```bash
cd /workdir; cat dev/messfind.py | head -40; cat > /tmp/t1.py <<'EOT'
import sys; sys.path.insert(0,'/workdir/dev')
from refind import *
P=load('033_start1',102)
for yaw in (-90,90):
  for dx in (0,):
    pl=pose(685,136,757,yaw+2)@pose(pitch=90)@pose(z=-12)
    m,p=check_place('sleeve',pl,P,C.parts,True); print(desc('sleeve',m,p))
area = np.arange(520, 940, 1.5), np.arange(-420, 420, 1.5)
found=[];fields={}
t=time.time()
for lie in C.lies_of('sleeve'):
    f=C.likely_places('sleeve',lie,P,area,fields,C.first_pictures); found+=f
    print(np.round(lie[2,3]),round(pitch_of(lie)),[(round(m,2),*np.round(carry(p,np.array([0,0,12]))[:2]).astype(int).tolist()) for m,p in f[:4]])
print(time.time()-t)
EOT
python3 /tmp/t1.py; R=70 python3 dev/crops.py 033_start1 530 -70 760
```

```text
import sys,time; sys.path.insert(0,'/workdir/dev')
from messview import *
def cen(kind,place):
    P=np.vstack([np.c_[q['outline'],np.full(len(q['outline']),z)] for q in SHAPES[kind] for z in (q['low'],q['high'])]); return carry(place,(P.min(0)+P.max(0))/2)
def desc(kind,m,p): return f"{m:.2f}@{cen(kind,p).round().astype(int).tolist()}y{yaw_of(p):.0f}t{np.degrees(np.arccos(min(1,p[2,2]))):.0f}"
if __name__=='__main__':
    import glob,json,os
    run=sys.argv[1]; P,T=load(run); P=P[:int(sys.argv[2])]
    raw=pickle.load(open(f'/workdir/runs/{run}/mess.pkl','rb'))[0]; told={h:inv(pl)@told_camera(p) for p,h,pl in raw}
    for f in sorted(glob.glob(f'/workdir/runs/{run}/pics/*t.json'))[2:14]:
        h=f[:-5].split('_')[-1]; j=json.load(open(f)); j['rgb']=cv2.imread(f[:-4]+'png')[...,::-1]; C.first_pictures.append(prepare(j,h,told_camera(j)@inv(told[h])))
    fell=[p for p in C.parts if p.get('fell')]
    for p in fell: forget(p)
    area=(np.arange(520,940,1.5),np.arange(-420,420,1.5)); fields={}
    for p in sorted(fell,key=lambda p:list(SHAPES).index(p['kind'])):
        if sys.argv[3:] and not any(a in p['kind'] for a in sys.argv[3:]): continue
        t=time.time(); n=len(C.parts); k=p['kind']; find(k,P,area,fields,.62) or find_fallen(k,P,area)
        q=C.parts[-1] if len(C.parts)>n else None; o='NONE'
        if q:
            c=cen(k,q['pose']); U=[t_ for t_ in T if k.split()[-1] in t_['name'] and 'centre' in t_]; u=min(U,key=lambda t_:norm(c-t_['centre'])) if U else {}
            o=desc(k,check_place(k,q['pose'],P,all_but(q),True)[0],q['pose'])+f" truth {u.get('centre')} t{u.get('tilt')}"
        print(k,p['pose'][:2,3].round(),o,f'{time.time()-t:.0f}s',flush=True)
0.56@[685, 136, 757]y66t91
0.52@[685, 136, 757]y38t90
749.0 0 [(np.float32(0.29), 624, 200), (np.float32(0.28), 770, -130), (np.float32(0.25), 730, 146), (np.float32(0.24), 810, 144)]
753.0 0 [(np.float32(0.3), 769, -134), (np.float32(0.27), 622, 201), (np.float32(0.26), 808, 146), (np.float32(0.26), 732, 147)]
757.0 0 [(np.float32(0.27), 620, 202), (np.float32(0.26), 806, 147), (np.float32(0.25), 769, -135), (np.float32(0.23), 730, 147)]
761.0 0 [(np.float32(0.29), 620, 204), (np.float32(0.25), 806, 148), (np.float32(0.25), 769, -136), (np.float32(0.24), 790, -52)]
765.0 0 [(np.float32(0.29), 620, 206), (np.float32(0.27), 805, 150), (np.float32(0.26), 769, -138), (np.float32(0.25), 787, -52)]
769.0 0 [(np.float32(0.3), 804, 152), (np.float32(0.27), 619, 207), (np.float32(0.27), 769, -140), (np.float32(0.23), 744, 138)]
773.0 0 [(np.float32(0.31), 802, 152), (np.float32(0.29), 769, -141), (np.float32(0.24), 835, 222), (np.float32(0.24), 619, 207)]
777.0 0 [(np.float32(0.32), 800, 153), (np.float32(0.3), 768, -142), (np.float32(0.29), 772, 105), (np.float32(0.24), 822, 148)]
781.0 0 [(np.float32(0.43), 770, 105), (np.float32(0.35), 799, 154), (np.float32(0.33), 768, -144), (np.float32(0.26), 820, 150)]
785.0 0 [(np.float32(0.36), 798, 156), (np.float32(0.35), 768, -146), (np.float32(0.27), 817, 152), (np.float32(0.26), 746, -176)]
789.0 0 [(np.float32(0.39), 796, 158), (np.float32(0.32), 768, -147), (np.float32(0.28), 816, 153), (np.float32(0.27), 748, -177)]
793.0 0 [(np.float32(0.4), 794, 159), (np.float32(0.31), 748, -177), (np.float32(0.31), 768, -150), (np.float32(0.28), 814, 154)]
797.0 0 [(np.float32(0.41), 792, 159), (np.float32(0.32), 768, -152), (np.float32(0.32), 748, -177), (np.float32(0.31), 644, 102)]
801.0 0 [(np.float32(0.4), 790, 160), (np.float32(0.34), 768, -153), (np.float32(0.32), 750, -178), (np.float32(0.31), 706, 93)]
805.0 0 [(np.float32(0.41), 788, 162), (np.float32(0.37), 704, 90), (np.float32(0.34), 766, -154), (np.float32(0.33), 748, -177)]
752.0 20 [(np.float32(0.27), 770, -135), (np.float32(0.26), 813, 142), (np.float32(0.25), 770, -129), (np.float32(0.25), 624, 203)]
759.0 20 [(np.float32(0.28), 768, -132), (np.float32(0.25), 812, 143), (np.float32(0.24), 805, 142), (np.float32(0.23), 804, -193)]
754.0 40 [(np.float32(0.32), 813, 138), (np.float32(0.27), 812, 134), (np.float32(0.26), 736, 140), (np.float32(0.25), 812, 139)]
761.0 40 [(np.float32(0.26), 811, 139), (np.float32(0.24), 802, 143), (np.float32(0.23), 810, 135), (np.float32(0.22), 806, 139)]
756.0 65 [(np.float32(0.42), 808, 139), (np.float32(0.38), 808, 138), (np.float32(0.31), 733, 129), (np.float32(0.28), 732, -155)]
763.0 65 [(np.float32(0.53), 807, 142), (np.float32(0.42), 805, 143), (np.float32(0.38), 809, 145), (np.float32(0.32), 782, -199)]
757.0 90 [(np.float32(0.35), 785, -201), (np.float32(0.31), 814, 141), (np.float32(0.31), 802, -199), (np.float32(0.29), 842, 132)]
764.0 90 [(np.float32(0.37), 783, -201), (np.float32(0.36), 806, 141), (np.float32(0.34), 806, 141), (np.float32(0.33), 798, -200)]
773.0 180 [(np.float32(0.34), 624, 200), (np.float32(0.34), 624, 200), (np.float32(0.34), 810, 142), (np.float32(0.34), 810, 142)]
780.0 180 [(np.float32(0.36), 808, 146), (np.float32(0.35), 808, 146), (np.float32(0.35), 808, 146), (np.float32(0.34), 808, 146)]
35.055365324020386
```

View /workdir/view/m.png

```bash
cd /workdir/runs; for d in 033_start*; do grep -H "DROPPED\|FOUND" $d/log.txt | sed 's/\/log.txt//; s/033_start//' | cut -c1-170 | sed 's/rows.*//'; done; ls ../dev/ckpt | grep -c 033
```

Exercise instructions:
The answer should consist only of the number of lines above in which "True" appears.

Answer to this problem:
3